Despite all that, Shaggy managed to earn her GED and celebrated by going horseback riding, which rekindled a childhood passion. She loved it so much she wound up working in the stables for the next three years. To help make ends meet, she also drove horse-drawn carriages, waited tables, chauffeured limousines, and worked as a receptionist. She attended Tarrant County Junior College for three years but left that to go to farriers school in Ardmore, Oklahoma. She then took out student loans and shoed horses to finance four semesters of opera studies at TWU from 1995 through 1996.

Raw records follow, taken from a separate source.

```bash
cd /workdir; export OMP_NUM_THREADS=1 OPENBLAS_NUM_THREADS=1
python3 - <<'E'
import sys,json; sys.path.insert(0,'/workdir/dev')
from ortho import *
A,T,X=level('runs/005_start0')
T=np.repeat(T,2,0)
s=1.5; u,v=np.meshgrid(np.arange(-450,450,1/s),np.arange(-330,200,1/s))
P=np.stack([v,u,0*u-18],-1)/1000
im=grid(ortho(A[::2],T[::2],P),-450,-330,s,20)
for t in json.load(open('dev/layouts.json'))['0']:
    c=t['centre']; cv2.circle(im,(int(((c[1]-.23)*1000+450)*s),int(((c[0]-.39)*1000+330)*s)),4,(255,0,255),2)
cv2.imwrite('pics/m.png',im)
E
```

But six credit hours and two recitals short of her degree, her family situation bottomed out. Frances was fighting to get Bob moved from a Lancaster veterans hospital to a Bonham nursing home for which he wasn’t eligible; Adult Protective Services was preparing to take custody away from her. “I was embarrassed, scared, shocked, and freaked out. I felt like it was my fault for not being on top of the situation,” Shaggy recalls. The crisis was resolved when the hospital staff found him a nursing home in Irving, where he died not long after. Frances, meanwhile, moved to Arizona to live with a son and his wife, who later decided that she would be better off in a nursing home herself. Shaggy feared that would mean she would have to sell the North Dallas home to pay the bills, and though she had once scorned the old neighborhood, “I could not stand the thought of never being able to turn onto our street and go to the house again.” Her friends urged her to have Frances admitted to a nursing home. Instead, she quit school and brought her mother back to Dallas. “The minute I got back home I said, ‘Yeah, it’s kinda weird being thirty years old and living in your parents’ house, but I’m sure sleeping a lot better now that I’m here,'” Shaggy says. Five years later, she still is.

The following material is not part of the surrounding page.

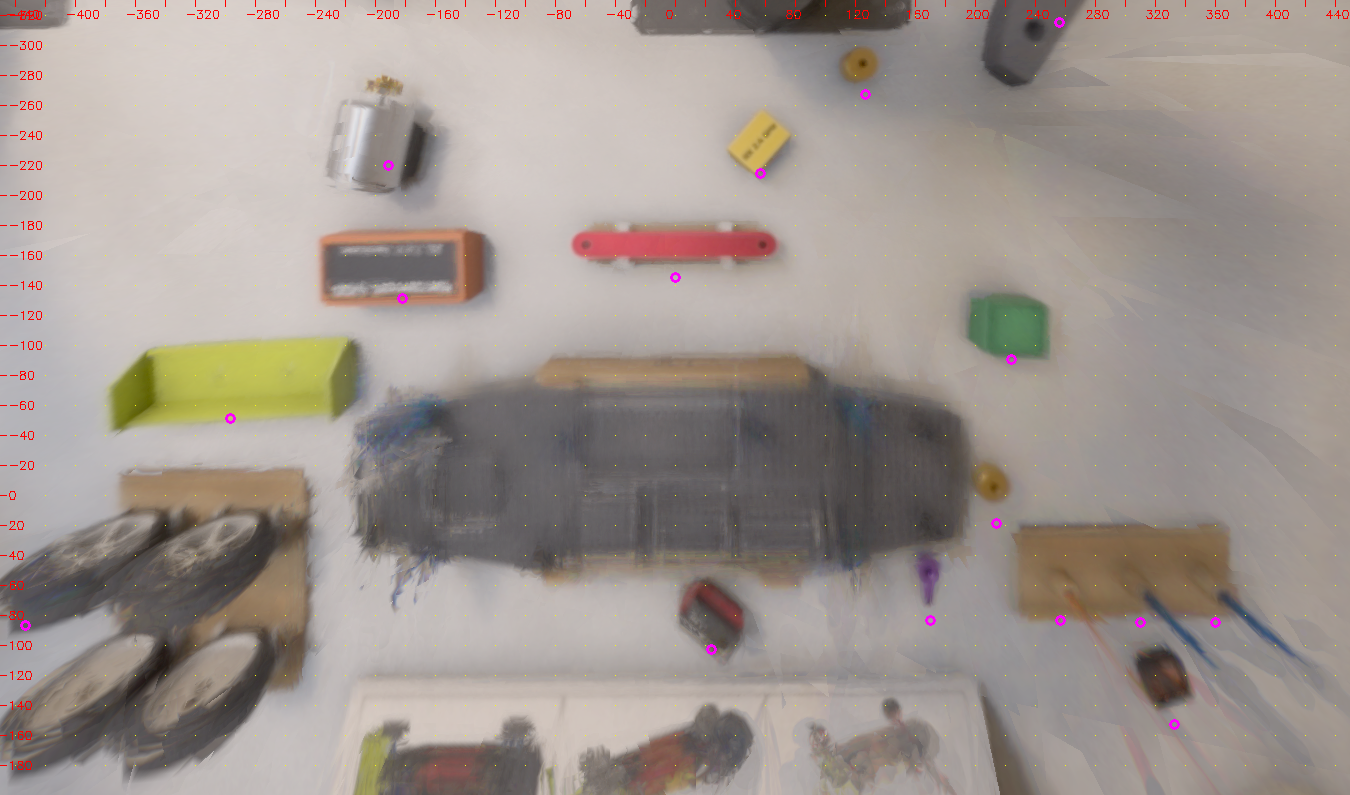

In 1999 she became a part-time file clerk for the Morning News, which eventually turned into a full-time job as the listings editor and a contributing writer for The Guide (she uses “Nancy Moore” as her byline). It’s the best job she has ever had, and she aims to keep it that way. The old gang from the Bill House went on to become congressional interns, cosmetologists, symphony bassists, salesmen, and nurses. One died of a heroin overdose, and several married and started families. The failure of her own two-year relationship was especially painful because, she says, “I had decided not to get seriously involved with anyone until I was thirty. Until then, I concentrated on getting my own life in order just because I was so scared.” At least she doesn’t worry about that anymore.

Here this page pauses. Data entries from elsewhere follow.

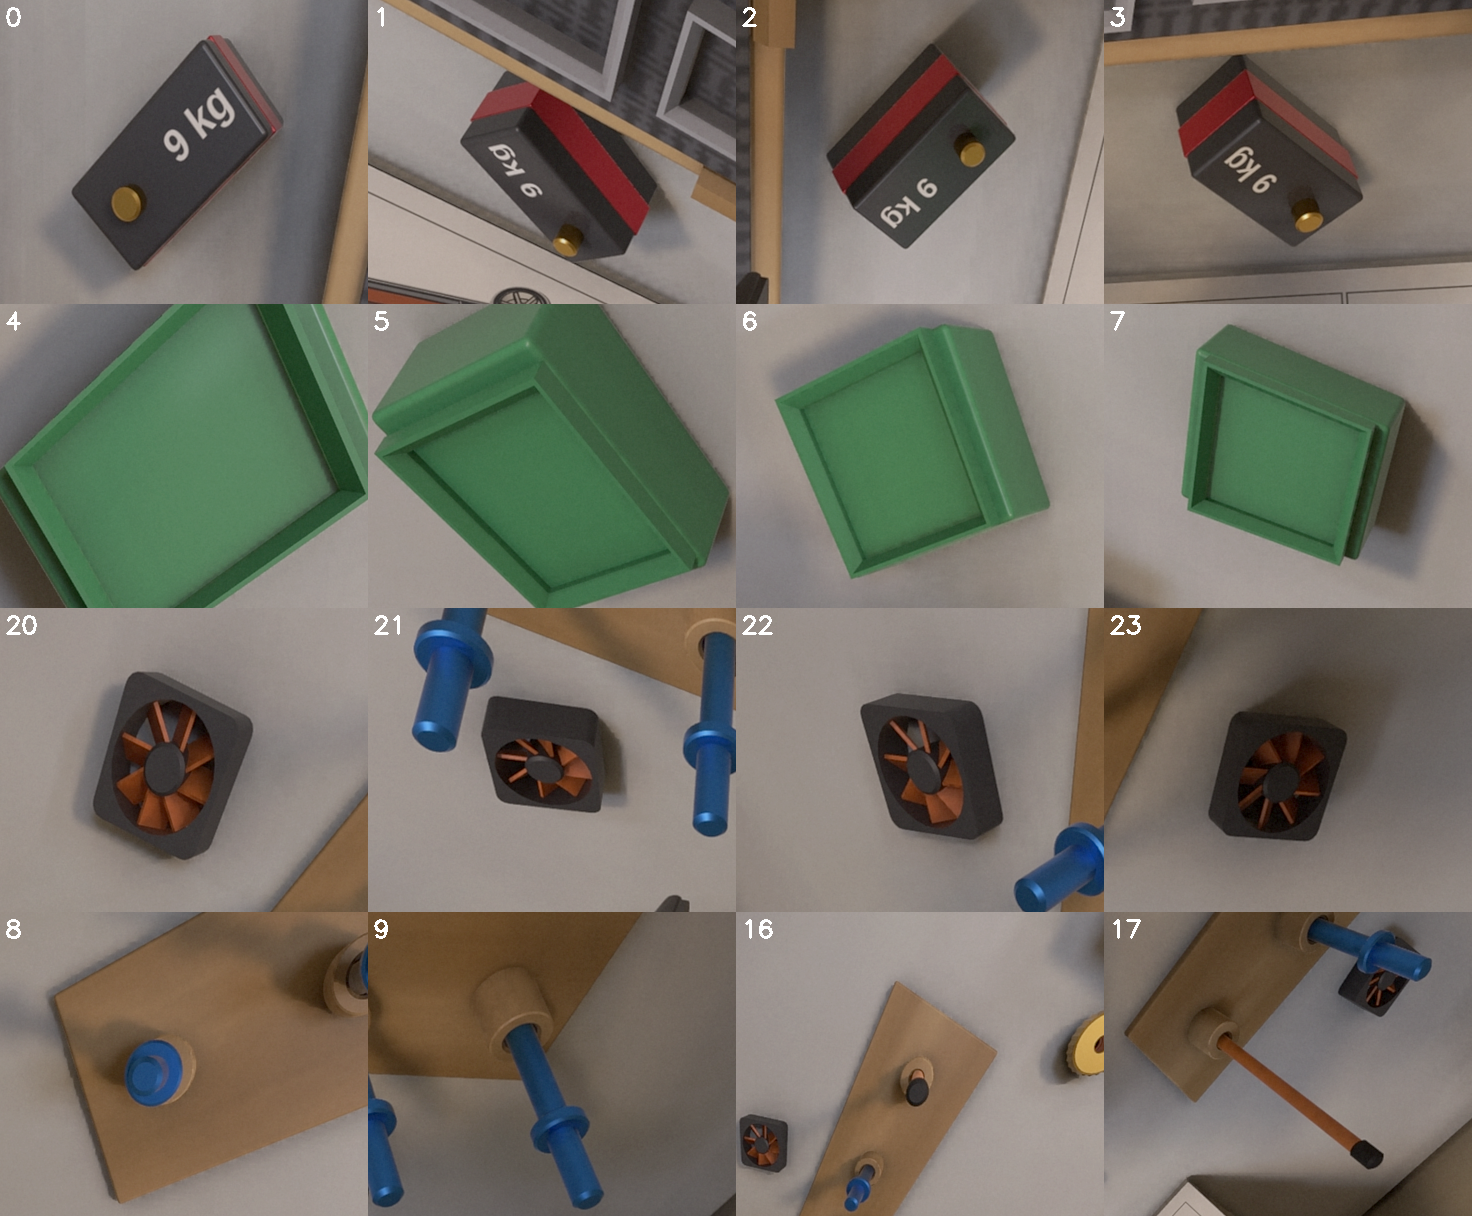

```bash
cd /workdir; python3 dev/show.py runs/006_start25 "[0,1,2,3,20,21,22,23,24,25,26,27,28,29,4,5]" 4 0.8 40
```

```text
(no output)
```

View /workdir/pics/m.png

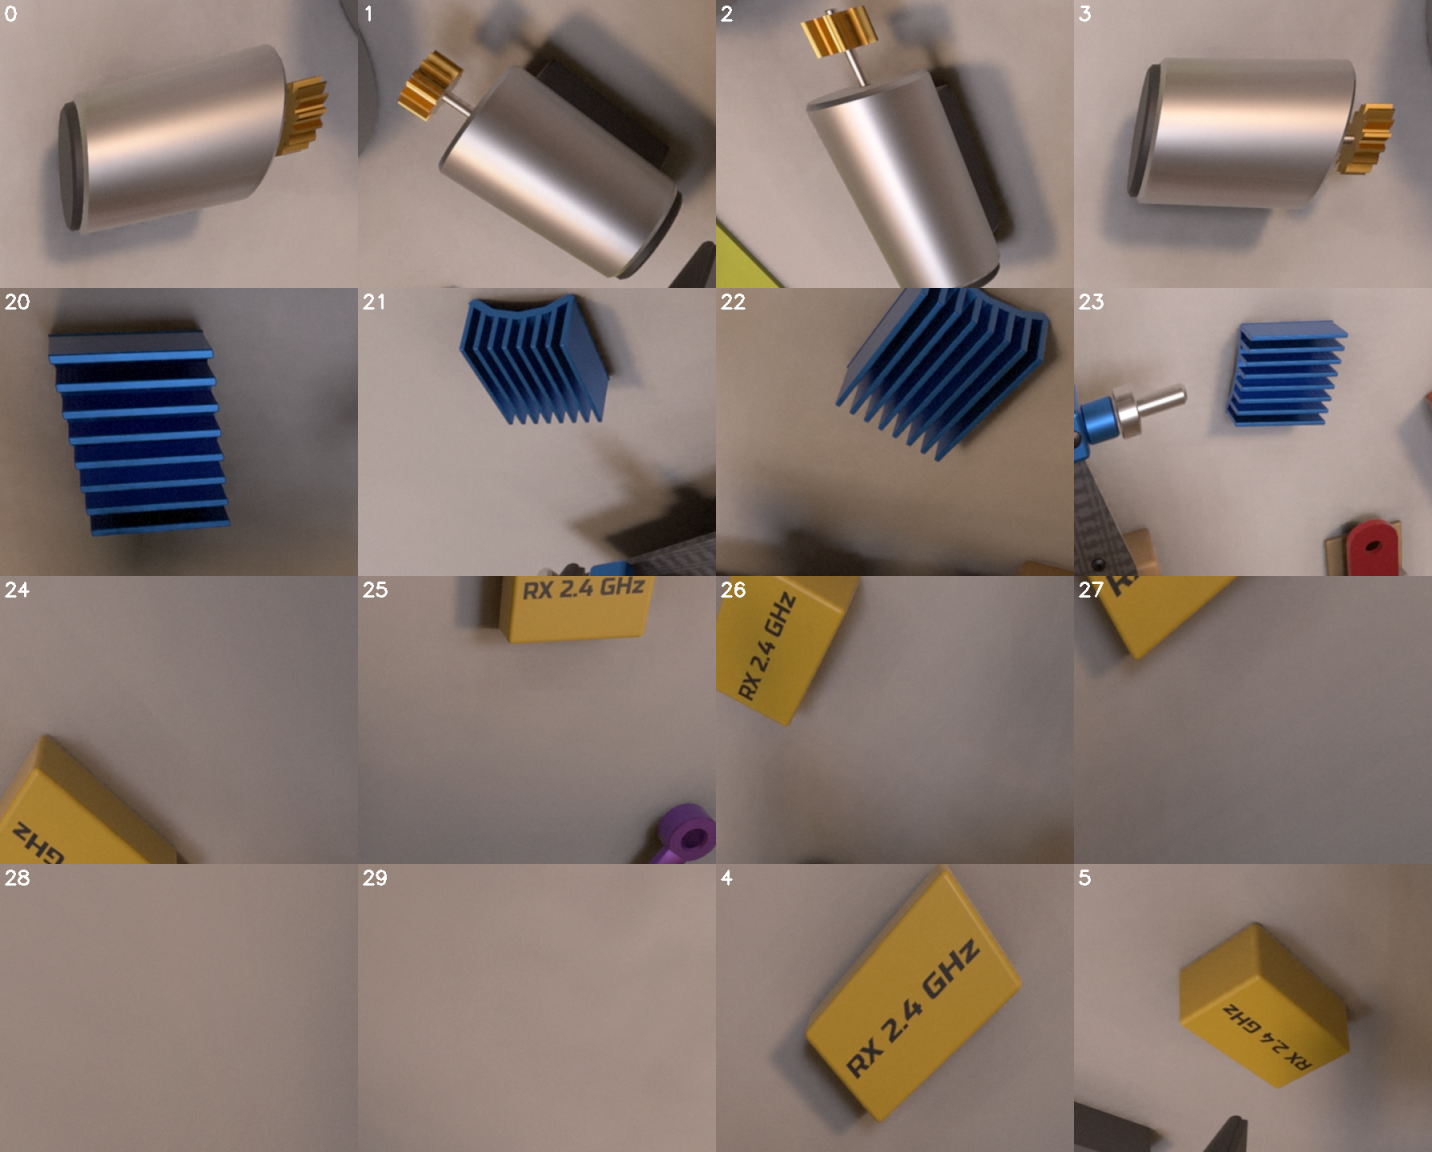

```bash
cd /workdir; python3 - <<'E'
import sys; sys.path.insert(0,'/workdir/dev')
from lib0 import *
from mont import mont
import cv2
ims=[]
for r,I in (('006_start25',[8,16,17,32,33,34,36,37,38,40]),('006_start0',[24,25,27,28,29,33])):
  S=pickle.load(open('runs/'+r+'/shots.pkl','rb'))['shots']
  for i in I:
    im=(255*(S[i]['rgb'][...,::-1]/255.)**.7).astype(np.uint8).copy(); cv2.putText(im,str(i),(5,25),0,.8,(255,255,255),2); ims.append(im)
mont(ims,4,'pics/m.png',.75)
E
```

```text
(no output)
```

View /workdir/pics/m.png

Except for a brief respite around 1989, music has remained a constant. Though she rarely goes out to hear live acts—she dreads running into her scenemaker ex and she gets tired of most bands after ten songs anyway—she performs about once a week, singing bittersweet originals in a voice full of affirmation, longing, and old wounds. She plans to release an album eventually. After that, she hopes that stars might record her songs and that she can play regionally without sacrificing her day job. “You can do that in Texas now—you can make a CD and promote it and get it on independent radio and sustain yourself that way,” she says. When she was a punk deejay, her theme song was the Nervebreakers’ “Hijack the Radio.” After all these years, it turns out she still wants to do just that.